Résultat : au Chili, 75 % des femmes qui travaillent dans la cueillette des fruits, ensuite expédiés dans les hypermarchés et dans les supermarchés occidentaux, effectuent plus de 60 heures par semaine sans contrat de travail. Au Bangladesh, moins de la moitié des ouvrières du secteur du textile et de l’habillement ont un contrat de travail. Dans la province de Guangdong, une région industrielle chinoise qui connaît l’un des taux de croissance les plus importants au monde, 60 % n’ont pas de contrat écrit et 90 % n’ont pas accès à une couverture sociale.

Depuis vingt ans, la libéralisation mondiale du commerce a créé des millions d’emplois, principalement occupés par des femmes, qui constituent, selon les pays, de 60 % à 90 % de la main-d’œuvre des secteurs du textile et des fruits et légumes.

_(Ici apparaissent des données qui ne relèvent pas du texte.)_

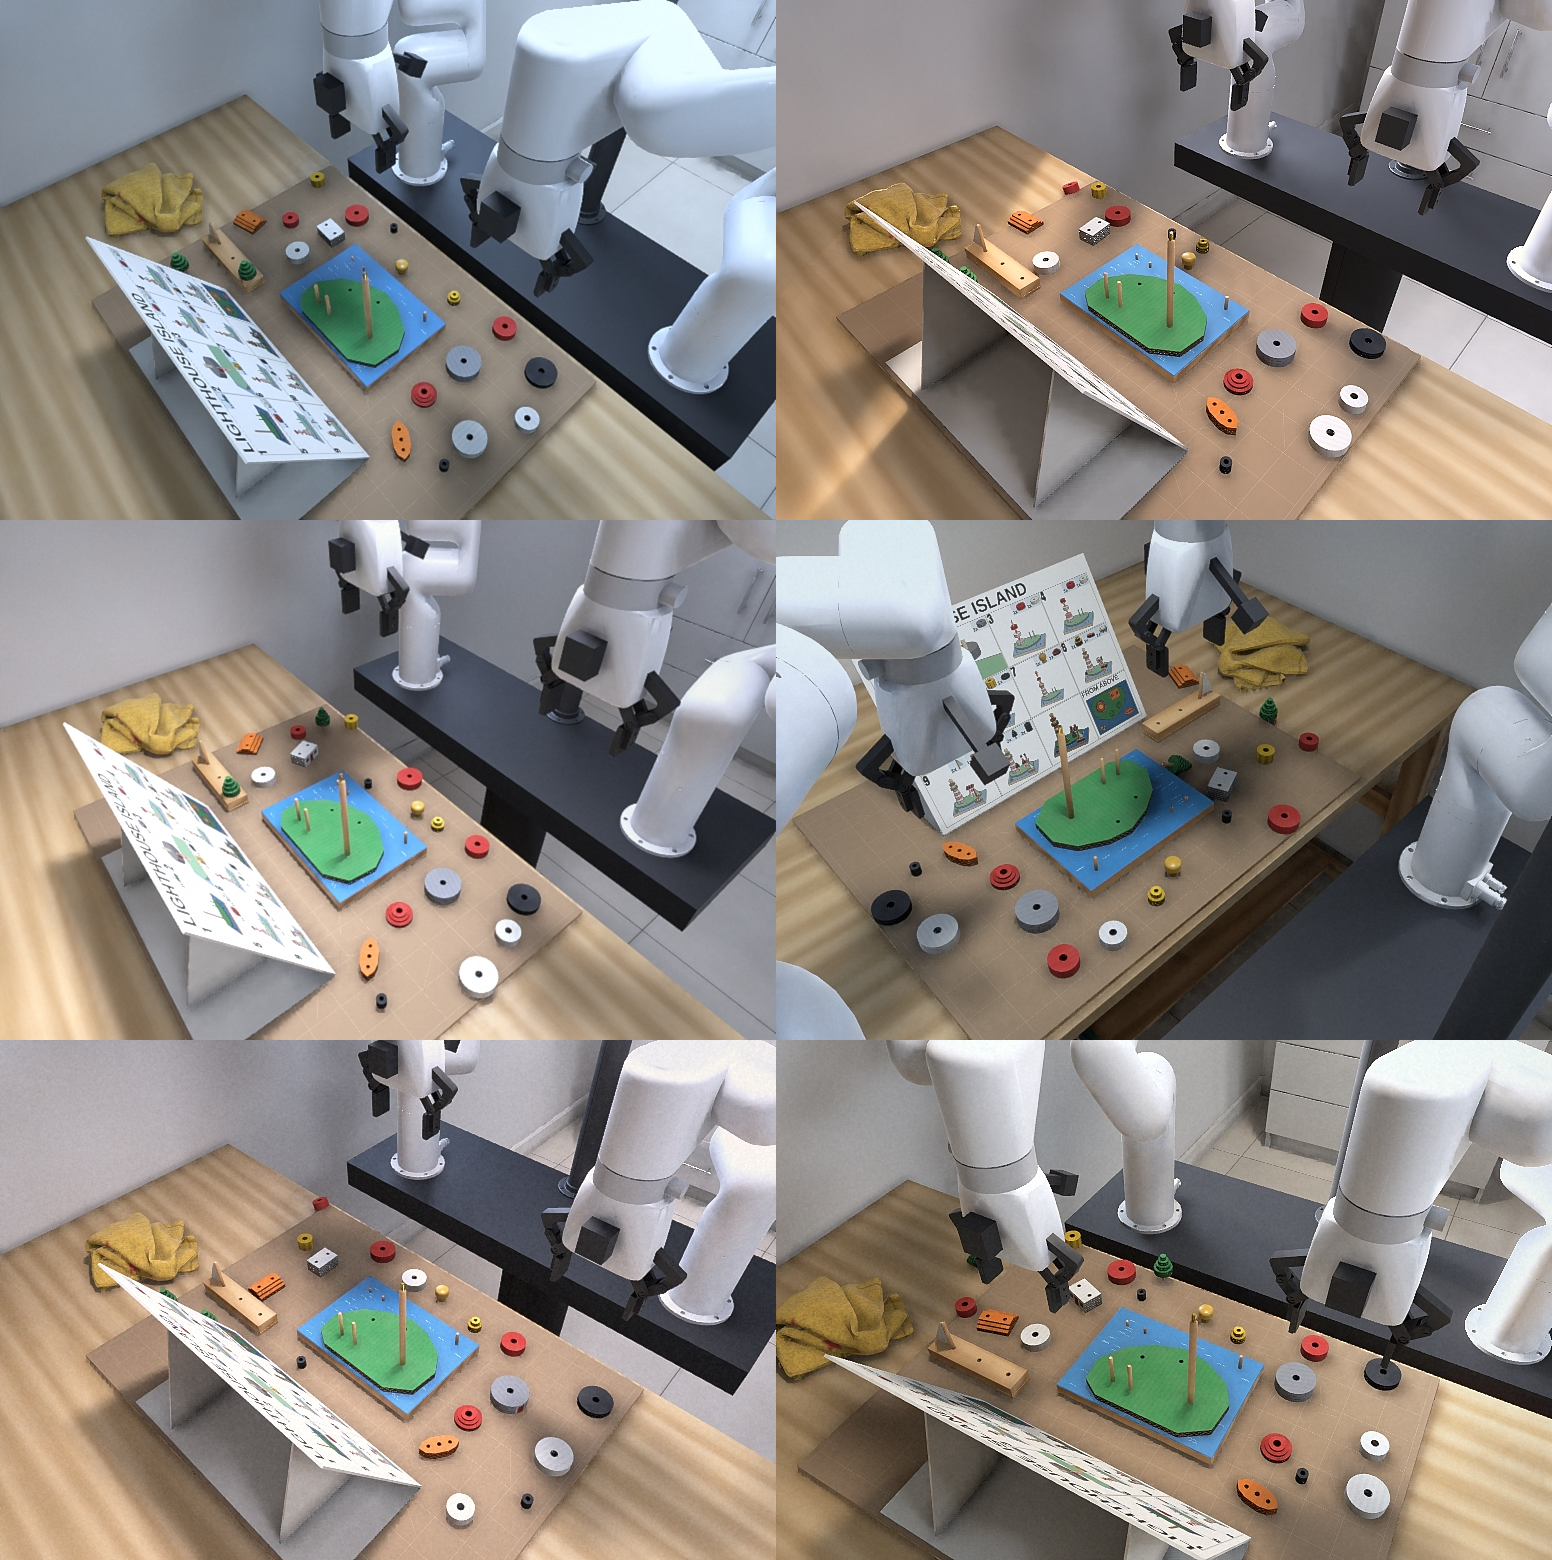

Moins qualifiées, donc moins payées, elles sont plus exposées et dépendantes de la pression économique des grands donneurs d’ordres occidentaux.

Parallèlement, les systèmes de gestion des achats, qui utilisent désormais Internet, organisent à l’échelle de la planète les commandes et les livraisons en temps réel. L’approvisionnement se fait en flux tendu, pour que les détaillants puissent proposer en permanence aux consommateurs le plus grand nombre possible de modèles d’articles au plus bas prix. Cette logique du « juste à temps » a provoqué la diminution des temps de production (- 1/3 en moyenne en cinq ans), quand les prix d’achat à l’étranger des produits ont baissé de 30 % en trois ans.

« Avant, nous étions bien payés lorsque nous atteignions nos objectifs. Désormais, les objectifs sont tellement hauts que nous ne pouvons plus les atteindre, alors nous n’avons plus de prime », explique un ouvrier sri-lankais. Au Kenya, certains travailleurs doivent même payer des amendes lorsqu’ils prennent du retard dans la production ou lorsqu’ils font des erreurs.

Face à cette situation, Oxfam tente de provoquer une prise de conscience internationale. Les marques, estime l’ONG, pourraient exiger que « le respect des droits du travail fasse partie intégrante de leur stratégie commerciale », en évaluant l’impact de leurs pratiques d’achat sur la manière dont les producteurs traitent leurs « salariés ». Les « codes de bonne conduite », qui rassurent le public mais qui évitent souvent de s’interroger sur la persistance des problèmes constatés, ne paraissent pas suffisants.